A data matrix may be seen simply as a means of organizing observations into
rows ( e.g., by measured object) and into columns ( e.g., by measured variable)
so that the observations can be analyzed with mathematical tools. As a
mathematical object, a matrix defines a linear mapping between points
representing weighted combinations of its rows (the row vector space) and
points representing weighted combinations of its columns (the column vector
space). From this perspective, a data matrix defines a relationship between the
information that labels its rows and the information that labels its columns,
and numerical methods are used to analyze this relationship. A first step is to
normalize the data, transforming each observation from scales convenient for
measurement to a common scale, on which addition and multiplication can
meaningfully combine the different observations. For example, z-transformation
rescales every variable to the same scale, standardized variation from an
expected value, but ignores scale differences between measured objects. Here we
develop the concepts and properties of projective decomposition, which applies
the same normalization strategy to both rows and columns by separating the
matrix into row- and column-scaling factors and a scale-normalized matrix.
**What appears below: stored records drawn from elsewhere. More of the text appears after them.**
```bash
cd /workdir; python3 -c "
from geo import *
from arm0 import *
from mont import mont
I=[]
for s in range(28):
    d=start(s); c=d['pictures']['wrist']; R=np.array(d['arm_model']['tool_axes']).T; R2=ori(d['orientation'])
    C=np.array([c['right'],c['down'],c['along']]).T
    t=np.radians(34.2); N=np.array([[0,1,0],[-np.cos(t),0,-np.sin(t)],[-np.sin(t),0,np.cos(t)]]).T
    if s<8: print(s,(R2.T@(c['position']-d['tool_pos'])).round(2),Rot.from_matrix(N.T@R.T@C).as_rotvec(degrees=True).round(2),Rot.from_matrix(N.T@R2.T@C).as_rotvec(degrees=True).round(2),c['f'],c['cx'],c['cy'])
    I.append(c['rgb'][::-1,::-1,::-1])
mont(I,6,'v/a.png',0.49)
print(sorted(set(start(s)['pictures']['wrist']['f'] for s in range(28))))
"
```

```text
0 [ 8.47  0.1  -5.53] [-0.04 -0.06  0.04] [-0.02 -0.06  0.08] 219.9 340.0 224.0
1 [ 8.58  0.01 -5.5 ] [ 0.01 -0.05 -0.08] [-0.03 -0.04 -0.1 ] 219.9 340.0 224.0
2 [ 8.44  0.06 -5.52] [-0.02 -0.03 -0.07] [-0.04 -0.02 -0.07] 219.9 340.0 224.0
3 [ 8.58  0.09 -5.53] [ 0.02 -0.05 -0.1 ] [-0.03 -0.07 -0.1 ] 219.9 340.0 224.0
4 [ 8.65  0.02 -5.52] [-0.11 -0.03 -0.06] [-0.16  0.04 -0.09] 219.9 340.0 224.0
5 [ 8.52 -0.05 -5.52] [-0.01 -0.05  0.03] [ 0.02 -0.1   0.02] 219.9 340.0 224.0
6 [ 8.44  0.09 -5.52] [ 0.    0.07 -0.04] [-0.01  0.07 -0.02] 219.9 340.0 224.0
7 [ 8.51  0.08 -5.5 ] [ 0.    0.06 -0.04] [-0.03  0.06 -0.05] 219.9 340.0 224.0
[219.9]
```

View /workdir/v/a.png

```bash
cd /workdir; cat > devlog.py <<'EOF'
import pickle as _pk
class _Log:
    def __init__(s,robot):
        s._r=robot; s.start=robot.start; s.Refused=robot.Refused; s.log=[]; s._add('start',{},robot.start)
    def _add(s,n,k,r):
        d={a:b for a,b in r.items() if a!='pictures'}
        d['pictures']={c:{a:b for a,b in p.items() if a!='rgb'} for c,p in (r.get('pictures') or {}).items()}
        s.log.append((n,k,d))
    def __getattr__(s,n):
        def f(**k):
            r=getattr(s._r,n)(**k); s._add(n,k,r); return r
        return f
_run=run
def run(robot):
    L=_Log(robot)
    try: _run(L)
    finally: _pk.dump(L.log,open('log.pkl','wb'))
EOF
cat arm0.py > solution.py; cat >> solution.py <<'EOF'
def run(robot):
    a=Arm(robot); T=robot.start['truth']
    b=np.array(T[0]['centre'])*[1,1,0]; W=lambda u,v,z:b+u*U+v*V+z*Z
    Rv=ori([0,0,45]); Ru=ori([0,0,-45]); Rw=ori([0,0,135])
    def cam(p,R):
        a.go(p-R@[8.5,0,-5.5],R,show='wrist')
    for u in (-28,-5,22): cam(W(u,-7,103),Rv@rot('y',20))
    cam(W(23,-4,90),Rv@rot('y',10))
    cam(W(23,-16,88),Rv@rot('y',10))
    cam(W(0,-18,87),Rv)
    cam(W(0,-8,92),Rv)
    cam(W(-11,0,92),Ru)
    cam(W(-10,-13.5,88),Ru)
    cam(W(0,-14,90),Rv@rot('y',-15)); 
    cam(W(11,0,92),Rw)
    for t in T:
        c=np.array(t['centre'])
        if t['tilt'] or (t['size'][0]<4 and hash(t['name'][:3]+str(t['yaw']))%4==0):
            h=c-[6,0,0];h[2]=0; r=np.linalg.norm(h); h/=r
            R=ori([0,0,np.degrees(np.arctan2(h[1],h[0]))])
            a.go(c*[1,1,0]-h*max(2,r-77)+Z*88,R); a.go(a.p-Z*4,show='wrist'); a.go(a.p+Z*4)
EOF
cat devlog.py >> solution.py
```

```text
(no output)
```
We
show that different scalings of the same scale-normalized matrix form an
equivalence class, and call the scale-normalized, canonical member of the class
its scale-invariant form that preserves all pairwise relative ratios.
Projective decomposition therefore provides a means of normalizing the broad
class of ratio-scale data, in which relative ratios are of primary interest,
onto a common scale without altering the ratios of interest, and simultaneously
accounting for scale effects for both organizations of the matrix values. Both
of these properties distinguish it from z-transformation.